Two different unfolding routines were implemented, one of which exploiting the
Fast Fourier Transform (FFT).

This method is based on the convolution theorem, according to which, given two
functions $f(x)$ and $g(x)$:
$$
  \hat{F}[f * g] = \hat{F}[f] \cdot \hat{F}[g]
$$

where $\hat{F}[\quad]$ stands for the Fourier transform of its argument.  
Being the histogram a discrete set of data, the Discrete Fourier Transform (DFT)
was appied. When dealing with arrays of discrete values, the theorems still
holds if the two arrays have the same lenght and a cyclical convolution is
applied. For this reason the kernel was 0-padded in order to make it the same
lenght of the original signal. Besides, the 0-padding allows to avoid unpleasant
side effects due to the cyclical convolution.  
In order to accomplish this procedure, every histogram was transformed into a
vector. The implementation lies in the computation of the Fourier trasform of
the smeared signal and the kernel, the ratio between their transforms and the
anti-transformation of the result:
$$
  \hat{F}[s * k] = \hat{F}[s] \cdot \hat{F}[k] \thus
  \hat{F} [s] = \frac{\hat{F}[s * k]}{\hat{F}[k]}
$$

The FFT are efficient algorithms for calculating the DFT. Given a set of $n$
values {$z_i$}, each one is transformed into:
$$
  x_j = \sum_{k=0}^{n-1} z_k \exp \left( - \frac{2 \pi i j k}{n} \right)
$$

The evaluation of the DFT is a matrix-vector multiplication $W \vec{z}$. A
general matrix-vector multiplication takes $O(n^2)$ operations. FFT algorithms,
instad, use a divide-and-conquer strategy to factorize the matrix into smaller
sub-matrices. If $n$ can be factorized into a product of integers $n_1$, $n_2
\ldots n_m$, then the DFT can be computed in $O(n \sum n_i) < O(n^2)$
operations, hence the name.  
The inverse Fourier transform is thereby defined as:
$$
  z_j = \frac{1}{n}
        \sum_{k=0}^{n-1} x_k \exp \left( \frac{2 \pi i j k}{n} \right)
$$

In GSL, `gsl_fft_complex_forward()` and `gsl_fft_complex_inverse()` are 
functions which allow to compute the foreward and inverse transform,
respectively.  
The inputs and outputs for the complex FFT routines are packed arrays of
floating point numbers.
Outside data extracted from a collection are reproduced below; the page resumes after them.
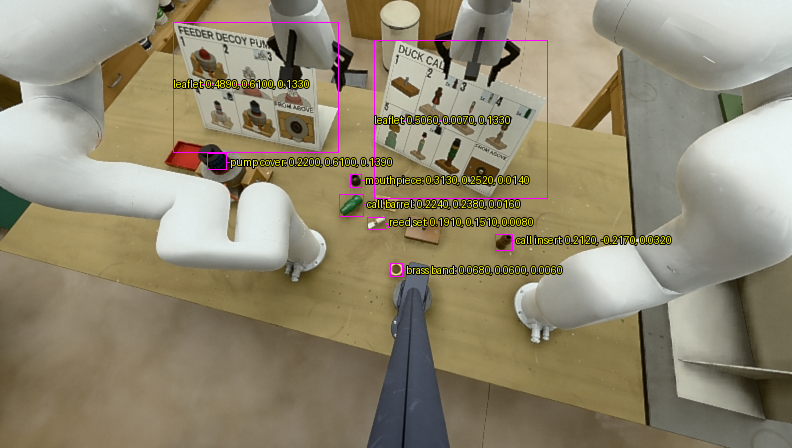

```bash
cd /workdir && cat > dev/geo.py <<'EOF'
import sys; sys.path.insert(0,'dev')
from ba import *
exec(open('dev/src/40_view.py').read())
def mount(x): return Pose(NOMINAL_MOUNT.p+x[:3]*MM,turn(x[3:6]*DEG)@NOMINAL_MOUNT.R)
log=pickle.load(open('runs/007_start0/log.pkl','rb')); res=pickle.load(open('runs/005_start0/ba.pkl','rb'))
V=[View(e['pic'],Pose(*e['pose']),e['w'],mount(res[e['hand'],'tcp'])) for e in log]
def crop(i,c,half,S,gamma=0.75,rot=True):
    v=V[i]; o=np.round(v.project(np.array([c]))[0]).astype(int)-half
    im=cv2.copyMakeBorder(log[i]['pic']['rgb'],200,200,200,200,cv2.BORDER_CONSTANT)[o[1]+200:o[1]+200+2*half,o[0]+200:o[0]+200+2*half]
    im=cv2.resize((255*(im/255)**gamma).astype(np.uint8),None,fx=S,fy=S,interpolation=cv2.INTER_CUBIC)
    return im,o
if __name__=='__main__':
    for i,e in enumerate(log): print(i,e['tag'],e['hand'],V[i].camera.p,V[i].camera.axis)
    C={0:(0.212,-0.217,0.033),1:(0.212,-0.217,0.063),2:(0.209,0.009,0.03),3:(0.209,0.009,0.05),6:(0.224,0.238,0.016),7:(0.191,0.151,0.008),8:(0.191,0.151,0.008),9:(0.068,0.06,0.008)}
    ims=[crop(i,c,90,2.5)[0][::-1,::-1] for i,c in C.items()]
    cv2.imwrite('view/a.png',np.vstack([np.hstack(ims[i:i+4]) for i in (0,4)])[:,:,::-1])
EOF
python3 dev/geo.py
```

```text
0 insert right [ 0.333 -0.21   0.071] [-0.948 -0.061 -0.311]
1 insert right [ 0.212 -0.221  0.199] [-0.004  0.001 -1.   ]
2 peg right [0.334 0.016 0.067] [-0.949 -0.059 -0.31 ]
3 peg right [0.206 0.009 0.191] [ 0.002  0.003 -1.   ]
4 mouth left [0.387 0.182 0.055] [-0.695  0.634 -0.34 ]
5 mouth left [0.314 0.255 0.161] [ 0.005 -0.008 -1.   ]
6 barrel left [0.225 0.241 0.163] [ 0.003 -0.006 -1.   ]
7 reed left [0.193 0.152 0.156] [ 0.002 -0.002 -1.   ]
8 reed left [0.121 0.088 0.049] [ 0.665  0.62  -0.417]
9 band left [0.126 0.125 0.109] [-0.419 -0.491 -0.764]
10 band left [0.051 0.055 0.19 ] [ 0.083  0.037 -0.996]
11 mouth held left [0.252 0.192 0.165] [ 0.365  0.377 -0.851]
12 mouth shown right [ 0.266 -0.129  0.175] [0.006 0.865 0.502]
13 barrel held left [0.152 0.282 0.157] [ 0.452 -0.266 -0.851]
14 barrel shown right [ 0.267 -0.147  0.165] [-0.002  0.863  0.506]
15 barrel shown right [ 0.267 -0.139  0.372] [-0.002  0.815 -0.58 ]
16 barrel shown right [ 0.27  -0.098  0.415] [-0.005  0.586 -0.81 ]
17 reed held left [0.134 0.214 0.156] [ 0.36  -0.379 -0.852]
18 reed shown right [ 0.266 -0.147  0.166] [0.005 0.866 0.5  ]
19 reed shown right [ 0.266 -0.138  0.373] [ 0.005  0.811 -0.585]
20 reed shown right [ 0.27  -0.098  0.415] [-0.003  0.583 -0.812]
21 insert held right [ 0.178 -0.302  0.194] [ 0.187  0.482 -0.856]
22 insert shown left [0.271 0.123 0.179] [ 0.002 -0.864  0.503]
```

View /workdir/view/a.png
In a packed array the real and imaginary parts of
each complex number are placed in alternate neighboring elements. In this
special case, the sequence of values to be transformed is made of real numbers,
but the Fourier transform is not real: it is a complex sequence wich satisfies:
$$
  z_k = z^*_{n-k}
$$

where $z^*$ is the conjugate of $z$. A sequence with this symmetry is called
'half-complex'. This structure requires particular storage layouts for the
forward transform (from real to half-complex) and inverse transform (from
half-complex to real). As a consequence, the routines are divided into two sets:
`gsl_fft_real` and `gsl_fft_halfcomplex`. The symmetry of the half-complex
sequence requires only half of the complex numbers in the output to be stored.
This works for all lengths: when the length is even, the middle value is real.
Thus, only $n$ real numbers are required to store the half-complex sequence
(half for the real part and half for the imaginary).

\begin{figure}
\hypertarget{fig:reorder}{%
\centering
\begin{tikzpicture}
  \definecolor{cyclamen}{RGB}{146, 24, 43}
  % standard histogram
  \draw [thick, cyclamen] (0.5,0) -- (0.5,0.2);
  \draw [thick, cyclamen, fill=cyclamen!25!white] (1.0,0) rectangle (1.5,0.6);
  \draw [thick, cyclamen, fill=cyclamen!25!white] (1.5,0) rectangle (2.0,1.2);
  \draw [thick, cyclamen, fill=cyclamen!25!white] (2.0,0) rectangle (2.5,1.4);
  \draw [thick, cyclamen, fill=cyclamen!25!white] (2.5,0) rectangle (3.0,1.4);
  \draw [thick, cyclamen, fill=cyclamen!25!white] (3.0,0) rectangle (3.5,1.2);
  \draw [thick, cyclamen, fill=cyclamen!25!white] (3.5,0) rectangle (4.0,0.6);
  \draw [thick, cyclamen] (4.5,0) -- (4.5,0.2);
  \draw [thick, ->] (0,0) -- (5,0);
  \draw [thick, ->] (2.5,0) -- (2.5,2);
  % shifted histogram
  \begin{scope}[shift={(7,0)}]
  \draw [thick, cyclamen, fill=cyclamen!25!white] (0.5,0) rectangle (1.0,1.4);
  \draw [thick, cyclamen, fill=cyclamen!25!white] (1.0,0) rectangle (1.5,1.2);
  \draw [thick, cyclamen, fill=cyclamen!25!white] (1.5,0) rectangle (2.0,0.6);
  \draw [thick, cyclamen, fill=cyclamen!25!white] (3.0,0) rectangle (3.5,0.6);
  \draw [thick, cyclamen, fill=cyclamen!25!white] (3.5,0) rectangle (4.0,1.2);
  \draw [thick, cyclamen, fill=cyclamen!25!white] (4.0,0) rectangle (4.5,1.4);
  \draw [thick, ->] (0,0) -- (5,0);
  \draw [thick, ->] (2.5,0) -- (2.5,2);
  \end{scope}
\end{tikzpicture}
\caption{The histogram on the right shows how the real numbers histogram on the
         left is handled by the dedicated GSL functions`.}\label{fig:reorder}
}
\end{figure}

If the bin width is $\Delta \theta$, then the DFT domain ranges from $-1 / (2
\Delta \theta)$ to $+1 / (2 \Delta \theta$). As regards the real values, the
aforementioned GSL functions store the positive values from the beginning of
the array up to the middle and the negative backwards from the end of the array
(see @fig:reorder).  
Whilst do not matters if the convolved histogram has positive or negative
values, the kernel must be centered in zero in order to compute a correct
convolution. This requires the kernel to be made of an ever number of bins
in order to be possible to cut it into two same-lenght halves.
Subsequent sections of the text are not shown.